Review: The Dark Tower

After many, many years of development hell, this Stephen King adaptation finally arrives and… it ain’t that bad!

After Jake Chambers lost his father in a fire, he starts to see visions of another world in his dreams, visions that coincide with earthquakes. The visions show a tower in the centre of multiple plains of reality, a Man in Black set on destroying it and unleashing great evil on all the worlds, and a Gunslinger; a mythical soldier meant to defend it. It isn’t long before Jake realises his visions are a reality.

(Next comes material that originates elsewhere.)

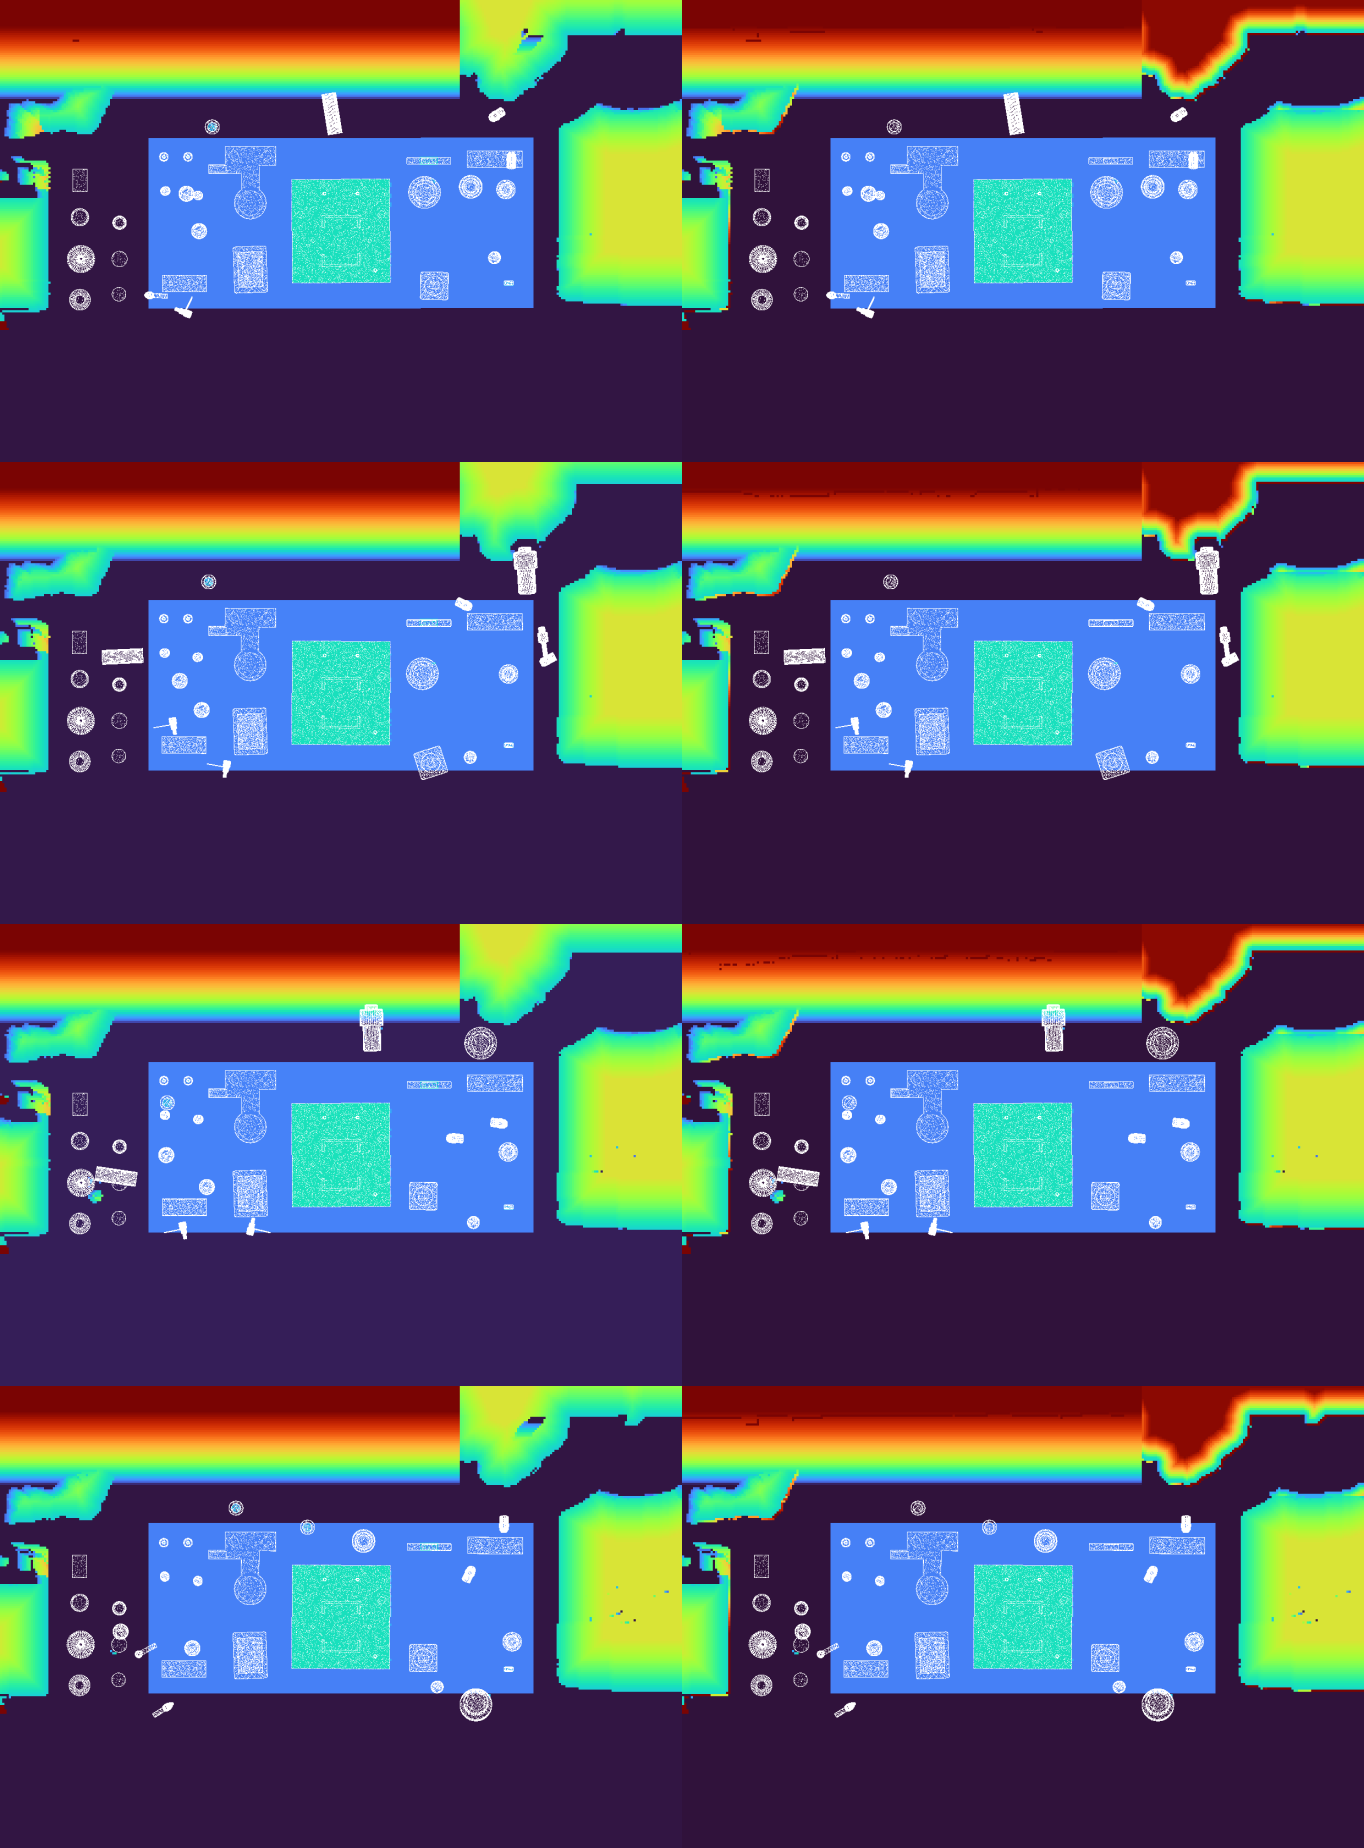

Never before has the term “based on” felt more apt with a book adaptation. Stephen King’s story spans eight books, and the movie has been through development hell to get where it is now. Originally, director J.J. Abrams was set to direct, then it was passed on to Ron Howard (who would become one of the producers) only to finally fall on the shoulders of Nikolaj Arcel (whose biggest directorial credit is A Royal Affair). The film does feel like the product of many rewrites, visions and reshoots (three million dollars in reshoots, to be precise).
But this shouldn’t be held over The Dark Tower, which apparently it has been with critics panning it immensely.
The film’s editing is little to be desired however, choppy and discordant with scenes lasting mere moments, less than a minute, as the screenplay lurches violently to accommodate different realities simultaneously. Our villain, Matthew McConaughey, often has a scene spliced into the action to simply elaborate the dastardly scheme he has in store for our heroes. Here’s an idea: don’t show that twenty seconds of another location. Just, let the characters breath and keep the viewer intrigued. It feels like the screenplay writers didn’t want to alienate the audience.

But while the editing is pretty poor, I enjoyed the film for the majority. McConaughey and Idris Elba are magnetic personalities and their performances are kinda silly but also earnest when they need to be. These two performers are excellent; they can carry films on their own, and though The Dark Tower scrambles for relevance, the two of them look invested and keep you interested.
The film has a sort of early 90s action adventure vibe. A kid is vulnerable and alone, questioning reality in ways adults cannot comprehend and is whisked into another reality to become a sidekick for a bad ass warrior. The film has a pulpy enjoyment factor that comes when you don’t over-analyze or over-think what you are watching. Tom Taylor plays Jake, and for his first major motion picture performance, he was a decent fit for the movie.
There’s some pretty cool action sequences too in the second and third acts with Idris proving how skilled his Gunslinger character is. Guns forged from the legendary sword Excaibur? That’s pretty awesome.

So while its editing isn’t great and it comes up a little short in important “world building” elements (concepts and characters are just sort of… there, without introduction) the film isn’t that bad! Maybe not a cinema worthy film, but definitely a rental.